Há cerca de uma semana passei uma tarde a arrumar livros que tinham ficado para trás, na casa onde nasci, onde me criaram e onde não voltarei a dormir. A casa está agora desabitada. Está muda, vazia. Imagino que à noite se oiça, ainda mais, a chuva sobre o velho telhado, o vento empurrando os ramos da laranjeira contra a janela do meu quarto, o ruído dos motores acelerando estrada fora até se calarem ao longe. Mas só o posso imaginar, pois já lá não estou. Do que ali vivi sobra apenas a memória. Algumas fotografias também. E sobretudo os livros que li no tempo em que lá dormia, quando ali morava a minha segura retaguarda. Foram eles, os livros, os sinais que fui deixando ficar, como aviso de que não havia partido para sempre. Agora que tudo acabou, trouxe-os comigo. Os últimos, que não couberam na mala do carro, virão na próxima jornada. São um elo, são muito do que fui, são um pouco do que sou, deixei de ser ou jamais serei. Percebo-o agora quando regresso, com ou sem surpresa, aos sublinhados obstinados, seguros, ingénuos ou dementes.
Lenine, Como iludir o povo com os slogans de igualdade e de liberdade [Centelha, 1974]
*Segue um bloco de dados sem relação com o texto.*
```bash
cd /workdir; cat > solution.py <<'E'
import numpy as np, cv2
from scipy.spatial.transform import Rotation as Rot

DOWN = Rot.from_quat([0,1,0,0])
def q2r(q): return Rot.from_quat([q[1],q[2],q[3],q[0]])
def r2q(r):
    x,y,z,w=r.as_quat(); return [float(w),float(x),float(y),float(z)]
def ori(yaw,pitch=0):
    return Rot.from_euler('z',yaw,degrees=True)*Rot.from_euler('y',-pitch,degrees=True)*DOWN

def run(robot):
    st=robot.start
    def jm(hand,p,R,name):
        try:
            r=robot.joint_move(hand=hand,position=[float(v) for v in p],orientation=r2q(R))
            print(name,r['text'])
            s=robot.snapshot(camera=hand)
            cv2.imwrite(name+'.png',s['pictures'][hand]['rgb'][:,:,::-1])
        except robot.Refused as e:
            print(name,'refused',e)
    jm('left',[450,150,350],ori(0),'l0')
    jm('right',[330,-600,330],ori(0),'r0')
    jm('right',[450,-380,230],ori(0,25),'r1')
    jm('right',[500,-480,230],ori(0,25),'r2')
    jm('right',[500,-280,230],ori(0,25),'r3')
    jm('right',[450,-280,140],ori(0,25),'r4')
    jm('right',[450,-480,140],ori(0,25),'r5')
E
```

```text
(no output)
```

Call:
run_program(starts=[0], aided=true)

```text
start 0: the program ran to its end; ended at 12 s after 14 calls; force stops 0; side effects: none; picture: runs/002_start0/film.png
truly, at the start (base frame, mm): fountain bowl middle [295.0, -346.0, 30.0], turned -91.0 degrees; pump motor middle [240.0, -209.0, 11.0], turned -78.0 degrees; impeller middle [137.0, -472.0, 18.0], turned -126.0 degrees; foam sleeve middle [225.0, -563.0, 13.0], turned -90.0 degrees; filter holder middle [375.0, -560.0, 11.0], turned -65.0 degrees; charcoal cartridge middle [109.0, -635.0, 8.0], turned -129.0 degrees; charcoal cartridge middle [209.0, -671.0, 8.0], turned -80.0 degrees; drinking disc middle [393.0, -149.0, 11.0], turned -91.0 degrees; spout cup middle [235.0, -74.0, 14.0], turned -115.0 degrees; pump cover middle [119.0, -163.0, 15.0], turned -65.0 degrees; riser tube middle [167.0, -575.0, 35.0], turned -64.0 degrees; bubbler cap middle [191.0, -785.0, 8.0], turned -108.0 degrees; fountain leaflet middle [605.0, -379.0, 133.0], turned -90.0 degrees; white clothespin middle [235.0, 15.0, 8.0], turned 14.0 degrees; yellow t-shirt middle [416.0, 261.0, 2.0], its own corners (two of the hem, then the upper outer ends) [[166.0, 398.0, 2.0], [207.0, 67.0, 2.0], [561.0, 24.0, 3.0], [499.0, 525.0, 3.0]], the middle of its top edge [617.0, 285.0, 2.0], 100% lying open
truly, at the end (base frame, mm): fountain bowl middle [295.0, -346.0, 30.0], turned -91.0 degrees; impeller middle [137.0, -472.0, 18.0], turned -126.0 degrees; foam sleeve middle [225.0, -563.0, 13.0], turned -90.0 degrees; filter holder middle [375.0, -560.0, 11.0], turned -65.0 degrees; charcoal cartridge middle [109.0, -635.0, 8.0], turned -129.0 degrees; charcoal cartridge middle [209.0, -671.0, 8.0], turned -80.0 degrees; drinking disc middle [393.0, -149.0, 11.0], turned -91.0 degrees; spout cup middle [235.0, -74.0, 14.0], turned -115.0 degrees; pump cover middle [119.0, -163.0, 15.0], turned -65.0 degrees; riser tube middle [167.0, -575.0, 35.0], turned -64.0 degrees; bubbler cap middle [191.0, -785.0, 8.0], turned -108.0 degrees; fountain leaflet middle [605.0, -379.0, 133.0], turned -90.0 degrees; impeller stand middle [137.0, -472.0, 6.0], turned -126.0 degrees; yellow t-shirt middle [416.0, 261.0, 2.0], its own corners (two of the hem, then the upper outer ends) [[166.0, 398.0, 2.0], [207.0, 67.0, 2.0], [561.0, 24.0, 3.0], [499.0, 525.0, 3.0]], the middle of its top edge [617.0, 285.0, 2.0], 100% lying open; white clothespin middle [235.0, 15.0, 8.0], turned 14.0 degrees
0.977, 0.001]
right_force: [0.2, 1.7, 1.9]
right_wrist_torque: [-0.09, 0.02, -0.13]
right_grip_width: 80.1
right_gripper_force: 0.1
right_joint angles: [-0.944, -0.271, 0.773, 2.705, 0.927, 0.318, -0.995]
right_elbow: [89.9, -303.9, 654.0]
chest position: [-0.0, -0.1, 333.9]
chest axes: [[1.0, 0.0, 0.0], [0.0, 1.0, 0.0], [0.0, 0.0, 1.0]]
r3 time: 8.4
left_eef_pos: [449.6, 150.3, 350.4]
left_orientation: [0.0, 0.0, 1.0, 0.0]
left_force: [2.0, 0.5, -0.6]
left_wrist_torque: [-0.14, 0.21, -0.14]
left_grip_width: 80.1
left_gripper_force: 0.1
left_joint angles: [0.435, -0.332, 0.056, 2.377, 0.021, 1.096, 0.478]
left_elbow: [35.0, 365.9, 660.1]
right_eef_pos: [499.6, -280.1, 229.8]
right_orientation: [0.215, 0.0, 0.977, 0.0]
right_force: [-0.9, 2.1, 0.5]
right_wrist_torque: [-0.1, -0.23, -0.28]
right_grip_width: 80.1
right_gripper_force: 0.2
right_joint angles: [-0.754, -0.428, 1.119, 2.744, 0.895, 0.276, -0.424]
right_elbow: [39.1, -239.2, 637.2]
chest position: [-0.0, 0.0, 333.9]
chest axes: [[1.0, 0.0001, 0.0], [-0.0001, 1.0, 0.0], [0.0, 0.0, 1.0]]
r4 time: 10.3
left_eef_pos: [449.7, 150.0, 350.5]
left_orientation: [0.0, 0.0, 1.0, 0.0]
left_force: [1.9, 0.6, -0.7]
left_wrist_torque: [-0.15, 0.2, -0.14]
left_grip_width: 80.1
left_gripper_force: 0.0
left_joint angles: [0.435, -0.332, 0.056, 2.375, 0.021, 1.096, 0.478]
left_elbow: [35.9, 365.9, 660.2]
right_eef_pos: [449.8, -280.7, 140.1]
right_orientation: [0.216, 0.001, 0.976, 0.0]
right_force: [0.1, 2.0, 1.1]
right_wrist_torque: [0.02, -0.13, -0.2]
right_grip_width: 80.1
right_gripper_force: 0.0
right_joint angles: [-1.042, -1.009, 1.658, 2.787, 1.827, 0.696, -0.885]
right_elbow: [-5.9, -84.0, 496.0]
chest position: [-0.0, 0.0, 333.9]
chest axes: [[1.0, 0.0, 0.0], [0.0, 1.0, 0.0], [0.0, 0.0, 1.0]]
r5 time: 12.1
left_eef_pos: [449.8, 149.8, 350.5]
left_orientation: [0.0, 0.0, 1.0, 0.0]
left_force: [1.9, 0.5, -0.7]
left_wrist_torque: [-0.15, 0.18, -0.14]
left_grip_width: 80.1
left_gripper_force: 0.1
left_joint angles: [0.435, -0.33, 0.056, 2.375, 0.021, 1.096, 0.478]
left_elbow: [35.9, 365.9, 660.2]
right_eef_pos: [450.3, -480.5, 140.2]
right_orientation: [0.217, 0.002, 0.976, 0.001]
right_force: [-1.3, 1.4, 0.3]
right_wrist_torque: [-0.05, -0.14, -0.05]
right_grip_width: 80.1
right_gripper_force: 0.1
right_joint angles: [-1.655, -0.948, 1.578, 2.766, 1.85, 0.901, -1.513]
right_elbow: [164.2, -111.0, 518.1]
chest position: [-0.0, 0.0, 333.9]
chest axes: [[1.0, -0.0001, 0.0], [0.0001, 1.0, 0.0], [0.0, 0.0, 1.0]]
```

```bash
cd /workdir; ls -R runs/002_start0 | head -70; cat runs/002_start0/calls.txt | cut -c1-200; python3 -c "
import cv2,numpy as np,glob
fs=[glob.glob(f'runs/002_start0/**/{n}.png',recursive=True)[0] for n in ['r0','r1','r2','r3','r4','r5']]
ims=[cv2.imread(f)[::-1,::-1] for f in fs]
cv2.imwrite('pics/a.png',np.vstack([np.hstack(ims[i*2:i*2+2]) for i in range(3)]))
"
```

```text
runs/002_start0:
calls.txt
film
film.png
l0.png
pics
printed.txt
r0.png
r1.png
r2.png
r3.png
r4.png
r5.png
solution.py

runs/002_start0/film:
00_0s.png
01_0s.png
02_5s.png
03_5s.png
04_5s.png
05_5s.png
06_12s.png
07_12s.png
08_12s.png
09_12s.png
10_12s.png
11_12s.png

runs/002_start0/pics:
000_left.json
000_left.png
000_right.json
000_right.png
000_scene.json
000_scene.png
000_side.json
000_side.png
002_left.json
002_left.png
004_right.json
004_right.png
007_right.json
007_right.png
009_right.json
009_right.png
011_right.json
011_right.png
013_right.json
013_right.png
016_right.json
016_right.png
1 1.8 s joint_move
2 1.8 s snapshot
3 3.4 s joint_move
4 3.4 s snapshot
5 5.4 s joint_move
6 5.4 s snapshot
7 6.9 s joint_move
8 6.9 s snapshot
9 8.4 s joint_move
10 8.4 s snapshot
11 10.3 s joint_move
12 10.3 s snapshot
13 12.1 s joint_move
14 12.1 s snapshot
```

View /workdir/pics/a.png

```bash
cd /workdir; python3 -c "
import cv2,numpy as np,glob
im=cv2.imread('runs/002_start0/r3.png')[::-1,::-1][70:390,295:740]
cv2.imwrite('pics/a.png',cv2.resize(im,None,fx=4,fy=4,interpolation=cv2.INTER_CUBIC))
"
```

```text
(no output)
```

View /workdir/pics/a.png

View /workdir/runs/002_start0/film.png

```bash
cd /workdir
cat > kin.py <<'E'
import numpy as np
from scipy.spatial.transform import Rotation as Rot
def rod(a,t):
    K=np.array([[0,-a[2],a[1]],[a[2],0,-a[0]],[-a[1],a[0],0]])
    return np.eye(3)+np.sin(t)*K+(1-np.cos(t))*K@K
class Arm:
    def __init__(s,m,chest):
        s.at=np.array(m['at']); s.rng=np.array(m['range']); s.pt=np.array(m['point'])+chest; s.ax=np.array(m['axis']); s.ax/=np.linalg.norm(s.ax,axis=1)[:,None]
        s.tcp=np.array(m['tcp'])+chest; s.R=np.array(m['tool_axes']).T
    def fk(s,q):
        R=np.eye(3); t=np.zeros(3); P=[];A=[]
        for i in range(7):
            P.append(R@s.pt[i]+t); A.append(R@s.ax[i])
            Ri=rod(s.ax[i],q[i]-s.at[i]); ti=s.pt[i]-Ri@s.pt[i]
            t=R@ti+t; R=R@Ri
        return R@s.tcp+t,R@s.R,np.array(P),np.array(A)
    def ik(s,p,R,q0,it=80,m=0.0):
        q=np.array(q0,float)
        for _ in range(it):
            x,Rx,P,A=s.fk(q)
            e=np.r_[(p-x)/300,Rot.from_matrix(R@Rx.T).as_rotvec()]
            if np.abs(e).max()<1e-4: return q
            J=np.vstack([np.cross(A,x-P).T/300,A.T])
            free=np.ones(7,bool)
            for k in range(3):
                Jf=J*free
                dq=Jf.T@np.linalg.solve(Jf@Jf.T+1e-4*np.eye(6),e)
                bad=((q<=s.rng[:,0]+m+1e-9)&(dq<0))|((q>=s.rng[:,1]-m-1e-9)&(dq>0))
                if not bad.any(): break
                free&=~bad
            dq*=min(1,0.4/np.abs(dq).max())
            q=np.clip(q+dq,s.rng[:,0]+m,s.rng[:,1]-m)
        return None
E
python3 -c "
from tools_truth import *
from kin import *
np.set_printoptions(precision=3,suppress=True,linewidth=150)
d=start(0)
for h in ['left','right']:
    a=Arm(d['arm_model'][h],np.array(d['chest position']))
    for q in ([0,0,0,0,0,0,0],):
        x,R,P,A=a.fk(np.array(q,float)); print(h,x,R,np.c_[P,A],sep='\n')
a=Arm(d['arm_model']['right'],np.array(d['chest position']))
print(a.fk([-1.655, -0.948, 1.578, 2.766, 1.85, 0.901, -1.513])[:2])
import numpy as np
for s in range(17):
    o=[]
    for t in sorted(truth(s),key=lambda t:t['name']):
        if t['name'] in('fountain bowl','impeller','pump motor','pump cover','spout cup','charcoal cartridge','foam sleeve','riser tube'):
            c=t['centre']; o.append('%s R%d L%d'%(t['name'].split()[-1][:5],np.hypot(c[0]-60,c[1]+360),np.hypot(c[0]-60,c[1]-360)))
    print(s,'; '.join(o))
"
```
Lido em algum momento durante os meses do PREC, provavelmente ainda em 74. Uma obra de referência na reconhecível escrita martelada de Lenine, que o rasto da Revolução de Outubro transformaria em template universal e intemporal. Na época, como mais de cinquenta anos antes na Rússia soviética – fora originalmente um discurso pronunciado em Maio de 1919, nitidamente decalcado de O Estado e a Revolução – este texto simplificava o complexo para dissipar a dúvida das almas bolcheviques menos firmes na recusa da democracia parlamentar.
«Quando só houver no mundo trabalhadores e as pessoas se esquecerem de pensar em como era possível ser um membro da sociedade e não um trabalhador – isto não acontecerá tão cedo, e a culpa é dos cavalheiros burgueses, assim como dos cavalheiros intelectuais burgueses – então seremos pela liberdade de reunião para todos, mas hoje a liberdade de reunião para todos, mas hoje a liberdade de reunião significa liberdade de reunião dos capitalistas, dos contra-revolucionários. Lutamos contra eles, e havemos de abolir essa liberdade.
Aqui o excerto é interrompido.